Um gestor de um banco local acredita que, para que se possa fazer uma gestão com tranquilidade nesse tipo de fundo, é preciso um prazo de resgate de, no mínimo, 30 dias. O ideal, ele diz, seria pelo menos 60 - várias casas maiores estão migrando para esse prazo. Outras, diante dos retornos menos atrativos e prazos mais longos dos papéis atualmente, optaram por fechar para captação. "Do meu ponto de vista, quem oferece resgate diário é porque está contando com o mercado secundário desses títulos. O dia em que tiver dificuldades, vai ser um problema", afirma o gestor, destacando que uma eventual crise no segmento poderá machucar muitas casas.

Outra questão que pode ser relevante, segundo esse interlocutor, é que alguns gestores de crédito que abriram sua própria empresa não estão acostumados a lidar com o investidor do varejo, porque trabalhavam em mesa proprietária de banco, com um passivo que ele controlava, que não se mexia tanto. "Não é o caso quando se fala de fundos dedicados ao varejo. Talvez antes de investir, seria interessante verificar se esse gestor administrava no banco fundos ou recursos proprietários", afirma.

Alexandre Muller, sócio da JGP Investimentos, argumenta que quem está nesses fundos tem que ter em mente que o investimento em crédito é, por definição, cíclico. Há momentos de expansão, como o atual, mas que são sempre seguidos por uma fase de retração, quando costumam aparecer os problemas.

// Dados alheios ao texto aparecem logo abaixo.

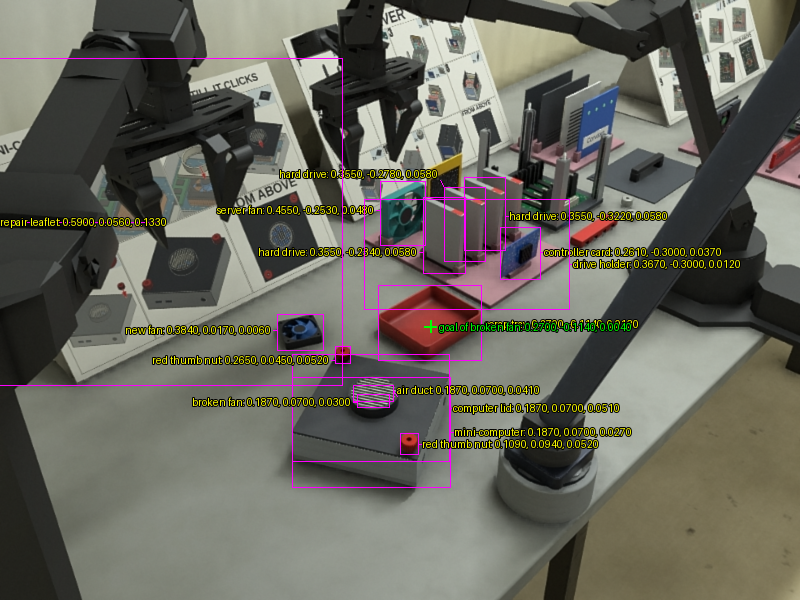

Por essa razão, a opção da JGP foi por não oferecer o resgate imediato.

"Preferimos uma carência mais longa porque, na nossa visão, a geração de valor nesses fundos é possível pelo diferencial do passivo [cotistas]. Eu prefiro ter o conforto de que meu cotista não vai sair solicitando resgates em momentos de ajuste do ciclo de crédito porque ele entende que deve esperar pelo trabalho do gestor e por um novo ciclo", afirma.